Answer:
The set of vertices that represents a kite based on the given distances is B) K(3,2), T(7,5), E(4,-1).
Option (B) is true.
Explanation:
To determine which set of vertices represents a kite, we need to check if the given distances satisfy the properties of a kite.
The properties of a kite are:
Two pairs of sides that have equal length.
One pair of diagonals that are perpendicular to each other.

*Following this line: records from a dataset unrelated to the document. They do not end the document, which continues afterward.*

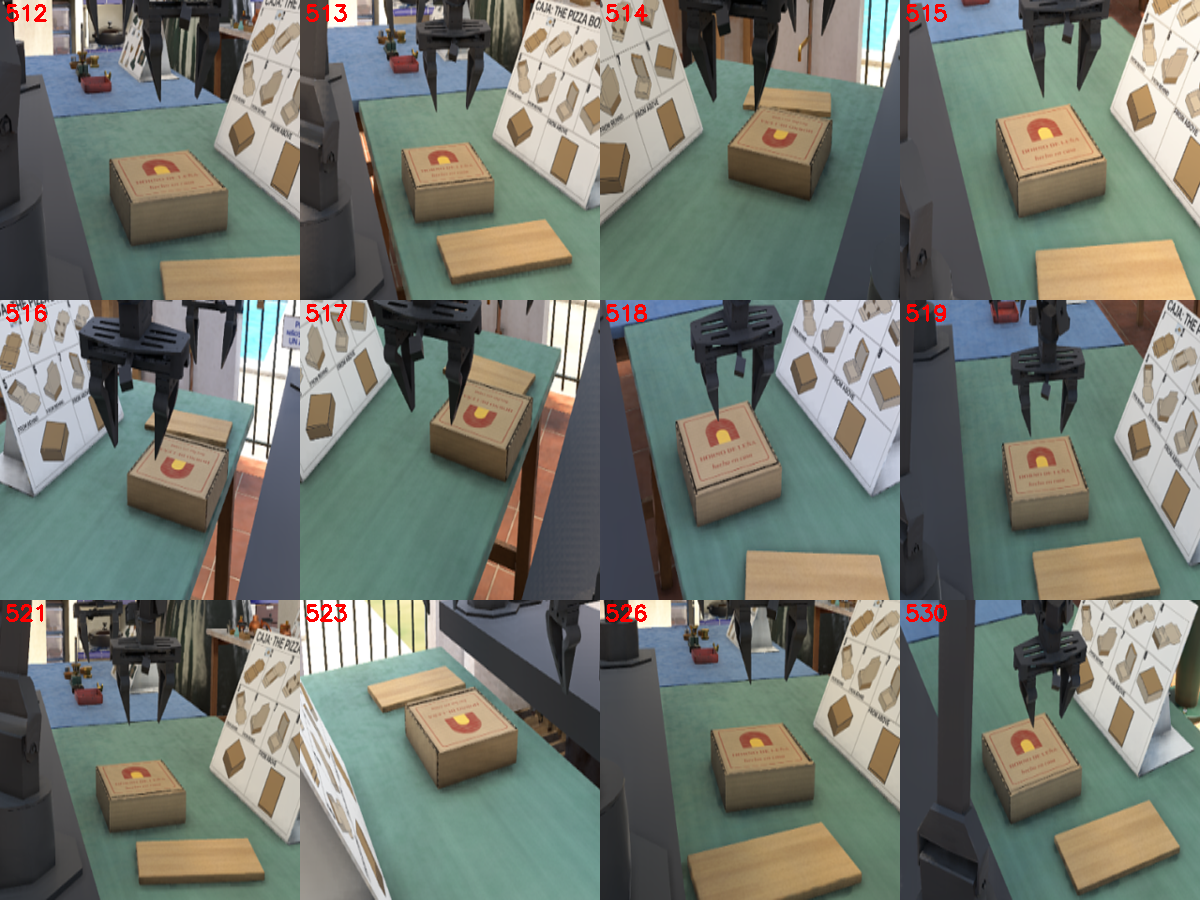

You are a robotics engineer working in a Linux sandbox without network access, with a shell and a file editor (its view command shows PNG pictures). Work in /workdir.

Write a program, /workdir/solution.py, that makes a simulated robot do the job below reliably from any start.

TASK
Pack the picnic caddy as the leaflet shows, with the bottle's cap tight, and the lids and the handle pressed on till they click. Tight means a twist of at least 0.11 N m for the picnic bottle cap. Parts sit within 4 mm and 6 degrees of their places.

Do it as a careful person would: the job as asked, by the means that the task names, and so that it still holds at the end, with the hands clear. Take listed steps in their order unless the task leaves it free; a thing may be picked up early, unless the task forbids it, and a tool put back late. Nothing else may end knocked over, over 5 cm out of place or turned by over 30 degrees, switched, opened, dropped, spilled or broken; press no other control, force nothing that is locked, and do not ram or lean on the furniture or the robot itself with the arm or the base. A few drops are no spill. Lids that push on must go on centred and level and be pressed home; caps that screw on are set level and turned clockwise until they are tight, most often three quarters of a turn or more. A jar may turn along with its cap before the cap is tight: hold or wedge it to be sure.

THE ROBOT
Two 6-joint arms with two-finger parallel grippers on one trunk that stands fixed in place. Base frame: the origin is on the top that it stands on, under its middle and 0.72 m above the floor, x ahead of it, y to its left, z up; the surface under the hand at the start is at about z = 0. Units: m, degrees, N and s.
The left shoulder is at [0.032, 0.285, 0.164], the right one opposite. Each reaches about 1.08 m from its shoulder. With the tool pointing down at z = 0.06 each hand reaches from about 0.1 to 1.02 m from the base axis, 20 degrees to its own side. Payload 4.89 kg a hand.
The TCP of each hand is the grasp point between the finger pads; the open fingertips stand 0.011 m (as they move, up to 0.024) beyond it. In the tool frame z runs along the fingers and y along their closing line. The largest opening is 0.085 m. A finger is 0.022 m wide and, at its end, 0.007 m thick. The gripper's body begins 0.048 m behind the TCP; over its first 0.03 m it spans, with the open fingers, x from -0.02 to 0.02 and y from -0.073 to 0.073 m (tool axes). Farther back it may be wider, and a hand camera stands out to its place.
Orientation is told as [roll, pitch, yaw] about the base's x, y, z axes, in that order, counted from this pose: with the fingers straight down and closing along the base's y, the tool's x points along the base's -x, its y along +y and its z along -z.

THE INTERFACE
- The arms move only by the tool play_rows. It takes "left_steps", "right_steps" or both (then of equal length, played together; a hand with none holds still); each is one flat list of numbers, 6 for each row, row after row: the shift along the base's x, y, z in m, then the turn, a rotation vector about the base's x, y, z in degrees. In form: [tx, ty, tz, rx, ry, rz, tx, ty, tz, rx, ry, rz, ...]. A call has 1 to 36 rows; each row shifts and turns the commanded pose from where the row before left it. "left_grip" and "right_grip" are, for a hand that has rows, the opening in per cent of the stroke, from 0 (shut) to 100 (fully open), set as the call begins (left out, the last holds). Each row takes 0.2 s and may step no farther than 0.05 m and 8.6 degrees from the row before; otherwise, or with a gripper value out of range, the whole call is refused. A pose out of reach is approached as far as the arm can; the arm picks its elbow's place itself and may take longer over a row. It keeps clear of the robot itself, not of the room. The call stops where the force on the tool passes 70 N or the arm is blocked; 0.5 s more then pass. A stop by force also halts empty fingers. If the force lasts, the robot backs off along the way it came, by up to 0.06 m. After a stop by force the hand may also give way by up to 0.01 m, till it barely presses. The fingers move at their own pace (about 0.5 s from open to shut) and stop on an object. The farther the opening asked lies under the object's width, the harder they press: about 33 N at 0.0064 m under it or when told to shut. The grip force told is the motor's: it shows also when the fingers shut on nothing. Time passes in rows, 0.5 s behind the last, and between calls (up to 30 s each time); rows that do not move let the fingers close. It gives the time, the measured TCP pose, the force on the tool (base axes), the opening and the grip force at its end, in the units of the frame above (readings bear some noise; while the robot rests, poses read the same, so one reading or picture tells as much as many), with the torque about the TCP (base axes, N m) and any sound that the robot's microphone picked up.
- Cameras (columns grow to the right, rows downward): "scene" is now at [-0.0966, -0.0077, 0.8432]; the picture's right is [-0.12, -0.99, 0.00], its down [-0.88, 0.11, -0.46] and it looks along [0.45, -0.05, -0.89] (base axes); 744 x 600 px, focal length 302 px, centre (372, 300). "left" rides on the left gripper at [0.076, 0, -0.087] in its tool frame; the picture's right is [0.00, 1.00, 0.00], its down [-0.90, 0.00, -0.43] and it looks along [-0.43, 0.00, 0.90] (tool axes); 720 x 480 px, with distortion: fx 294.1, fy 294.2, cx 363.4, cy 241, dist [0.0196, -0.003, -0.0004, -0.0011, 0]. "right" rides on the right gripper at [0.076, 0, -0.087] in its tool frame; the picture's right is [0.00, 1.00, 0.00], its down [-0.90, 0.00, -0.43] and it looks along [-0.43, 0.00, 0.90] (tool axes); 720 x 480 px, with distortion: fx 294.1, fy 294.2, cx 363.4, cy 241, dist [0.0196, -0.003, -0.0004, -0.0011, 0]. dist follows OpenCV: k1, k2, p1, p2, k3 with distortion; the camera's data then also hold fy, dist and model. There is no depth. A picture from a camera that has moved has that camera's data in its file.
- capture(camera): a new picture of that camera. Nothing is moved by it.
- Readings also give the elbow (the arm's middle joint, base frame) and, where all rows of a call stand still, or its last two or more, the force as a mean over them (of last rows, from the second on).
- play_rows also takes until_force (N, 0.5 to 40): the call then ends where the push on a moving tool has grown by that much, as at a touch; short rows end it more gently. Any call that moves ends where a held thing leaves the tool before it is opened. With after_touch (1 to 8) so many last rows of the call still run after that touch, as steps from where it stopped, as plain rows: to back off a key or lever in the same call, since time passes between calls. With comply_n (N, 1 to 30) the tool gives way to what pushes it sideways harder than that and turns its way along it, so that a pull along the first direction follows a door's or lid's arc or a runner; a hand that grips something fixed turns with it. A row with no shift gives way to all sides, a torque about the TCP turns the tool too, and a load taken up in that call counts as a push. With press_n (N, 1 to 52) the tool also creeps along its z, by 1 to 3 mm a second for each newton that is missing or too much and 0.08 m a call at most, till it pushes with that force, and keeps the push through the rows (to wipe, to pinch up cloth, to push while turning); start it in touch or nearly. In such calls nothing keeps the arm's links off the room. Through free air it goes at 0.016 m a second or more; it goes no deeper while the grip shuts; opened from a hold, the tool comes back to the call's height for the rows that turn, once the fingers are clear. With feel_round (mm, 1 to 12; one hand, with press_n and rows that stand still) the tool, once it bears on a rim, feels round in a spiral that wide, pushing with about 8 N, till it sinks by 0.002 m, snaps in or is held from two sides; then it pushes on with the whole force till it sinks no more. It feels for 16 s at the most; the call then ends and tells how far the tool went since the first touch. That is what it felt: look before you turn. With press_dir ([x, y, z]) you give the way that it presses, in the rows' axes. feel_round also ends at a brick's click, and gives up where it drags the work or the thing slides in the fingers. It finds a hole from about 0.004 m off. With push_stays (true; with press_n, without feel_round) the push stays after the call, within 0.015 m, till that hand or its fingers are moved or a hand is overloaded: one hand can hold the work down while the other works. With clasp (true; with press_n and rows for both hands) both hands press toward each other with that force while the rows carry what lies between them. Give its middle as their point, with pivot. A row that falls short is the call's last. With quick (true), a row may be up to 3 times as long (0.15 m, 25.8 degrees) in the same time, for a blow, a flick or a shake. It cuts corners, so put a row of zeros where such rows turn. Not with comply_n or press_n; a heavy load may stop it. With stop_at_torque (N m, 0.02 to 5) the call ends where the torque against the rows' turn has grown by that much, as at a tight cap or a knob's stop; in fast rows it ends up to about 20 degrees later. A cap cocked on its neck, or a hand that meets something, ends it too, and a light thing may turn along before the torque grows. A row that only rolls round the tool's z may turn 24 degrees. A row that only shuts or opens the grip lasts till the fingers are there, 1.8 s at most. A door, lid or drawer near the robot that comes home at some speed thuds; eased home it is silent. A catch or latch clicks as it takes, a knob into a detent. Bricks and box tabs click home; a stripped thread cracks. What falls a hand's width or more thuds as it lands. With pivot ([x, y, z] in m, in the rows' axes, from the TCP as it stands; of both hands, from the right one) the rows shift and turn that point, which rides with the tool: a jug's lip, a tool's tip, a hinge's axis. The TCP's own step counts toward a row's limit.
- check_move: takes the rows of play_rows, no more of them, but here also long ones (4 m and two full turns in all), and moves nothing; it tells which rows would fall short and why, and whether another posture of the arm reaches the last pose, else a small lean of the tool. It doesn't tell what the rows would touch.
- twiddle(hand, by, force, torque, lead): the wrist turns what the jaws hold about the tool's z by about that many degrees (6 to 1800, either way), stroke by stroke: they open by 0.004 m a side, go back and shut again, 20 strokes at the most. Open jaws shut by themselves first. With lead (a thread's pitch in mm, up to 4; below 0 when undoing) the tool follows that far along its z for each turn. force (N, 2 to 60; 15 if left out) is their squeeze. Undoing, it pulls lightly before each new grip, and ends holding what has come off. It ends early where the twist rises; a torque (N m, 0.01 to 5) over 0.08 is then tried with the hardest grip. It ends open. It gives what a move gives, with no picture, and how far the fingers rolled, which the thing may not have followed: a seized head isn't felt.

Let's calculate the distances between the vertices of each set:
A)
K(1,3), T(5,7), E(2,1)
KT = √((5-1)² + (7-3)²) = √16 + 16 = √32
KE = √((2-1)² + (1-3)²) = √1 + 4 = √5
TE = √((5-2)² + (7-1)²) = √9 + 36 = √45
B)
K(3,2), T(7,5), E(4,-1)
KT = √((7-3)² + (5-2)²) = √16 + 9 = √25 = 5
KE = √((4-3)² + (-1-2)²) = √1 + 9 = √10
TE = √((7-4)² + (5+1)²) = √9 + 36 = √45
C)
K(0,4), T(6,2), E(3,-3)
KT = √((6-0)² + (2-4)²) = √36 + 4 = √40
KE = √((3-0)² + (-3-4)²) = √9 + 49 = √58
TE = √((6-3)² + (2+3)²) = √9 + 25 = √34
D)
K(2,-1), T(8,4), E(5,0)
KT = √((8-2)² + (4+1)²) = √36 + 25 = √61
KE = √((5-2)² + (0+1)²) = √9 + 1 = √10
TE = √((8-5)² + (4-0)²) = √9 + 16 = √25 = 5
Based on the distances calculated, only option B) K(3,2), T(7,5), E(4,-1) satisfies the properties of a kite.
The distances KT and TE are equal (both 5) and the distance KE is different, indicating two pairs of sides with equal lengths.
Therefore,
The correct answer is B) K(3,2), T(7,5), E(4,-1).